SIM TSHABALALA: Alec, there’s a lengthy process that has to be completed, which includes getting regulatory approval from a score of Regulators: Regulators here in South Africa, in the U.K., and in China, etcetera. We’re slowly working through the list of conditions precedent necessary for the closure of this transaction. We’re still hopeful that it will close by the end of this year. As I say, we are going through the regulatory processes and the regulatory approvals, and we are going through a process of preparing the asset for the completion of the sale. In effect, we have to create a self-standing bank, which will be handed over and that is a costly and energy sapping exercise, and we’re going through it.

ALEC HOGG: There’s no doubt that the shareholders will be breathing a big sigh of relief when that’s finally done, given the losses that the global side of your business have really dented an otherwise pretty good performance. Sim, just one question, though. Headline earnings per share up one percent. Dividend up 11 percent. Can you explain the thinking there?
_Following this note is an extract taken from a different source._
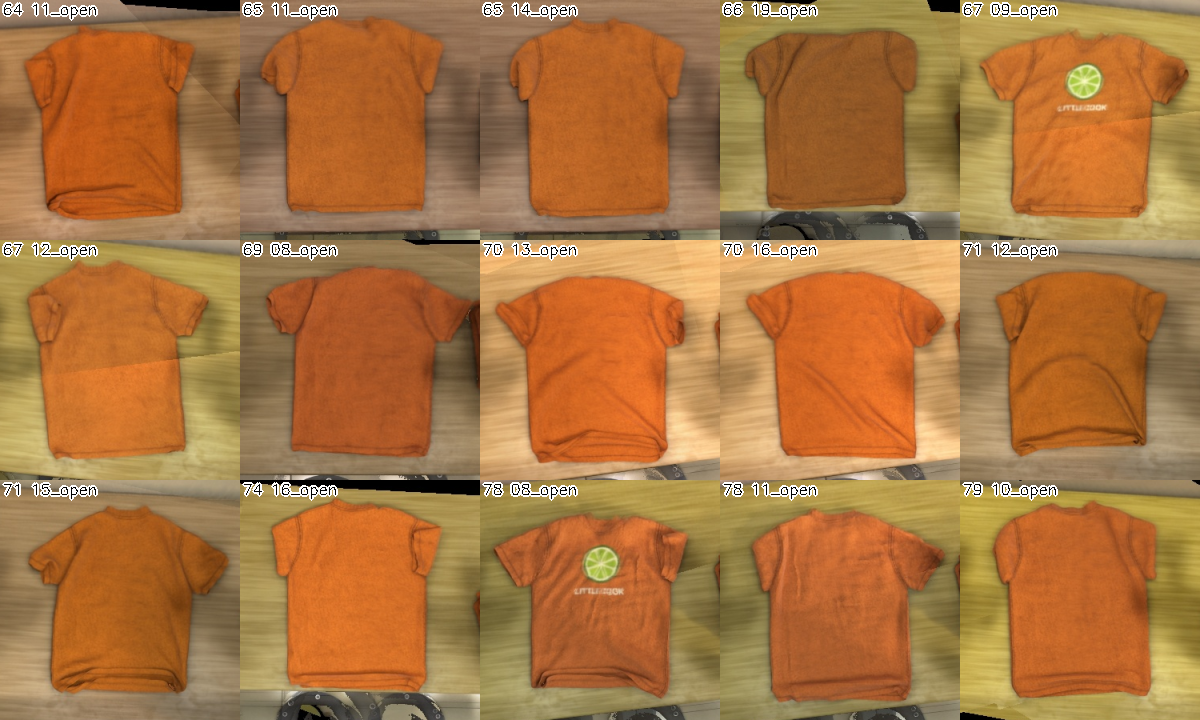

SIM TSHABALALA: We wanted to keep our dividend cover at around two, especially when calculated and looked at from the perspective of the continuing operations. Our view is that the continuing operations are up in the low teens and therefore, the dividends should be consistent with that growth.

ALEC HOGG: And we do know in South Africa, the big story here is Abil. Can you unpack some exposure that Standard Bank might have to that, either to the bonds or through your stand-up operation – the equities?

SIM TSHABALALA: Alec, we have no direct lending exposure – as Standard Bank – but we have indirect exposures, clearly, as a group of companies. We are part of the consortium that the Governor announced on Sunday, underwriting the rights issue in the good bank, and we’re working with the National Treasury, the Central Bank, our competitors, and the financial system to make sure that this is resolved in an orderly manner.

ALEC HOGG: There’s a lot of talk about unsecured lending at the moment and people are looking at micro lenders, for good reason. If you unpack your results, the biggest growth in your exposure was to credit cards by 13 percent in this period, and that’s unsecured lending. Is there a little hint of concern there that the credit card debt is also getting into a dangerous area?

SIM TSHABALALA: Alec, we have evaluative programs that are based on statistical methods, which help us think through the risks that we take on in these big books. Our view is that our exposure to the credit card business remains within risk appetite. The risk we are assuming are commensurate with the returns that we’re generating and that we’re still happy with that balance, even in the credit card business. If you take a closer look at your unsecured lending book, you will see that the lower end of the market – what we call the inclusive banking book – has reduced. It’s now just shy of R2bn in size. The middle market of unsecured lending, a product that we call RCP, is still generating good returns for us and in fact, the impairments in that book have actually declined.

ALEC HOGG: That was the joint CEO of Standard Bank, Sim Tshabalala. I hope this tape doesn’t come back to haunt him in the future.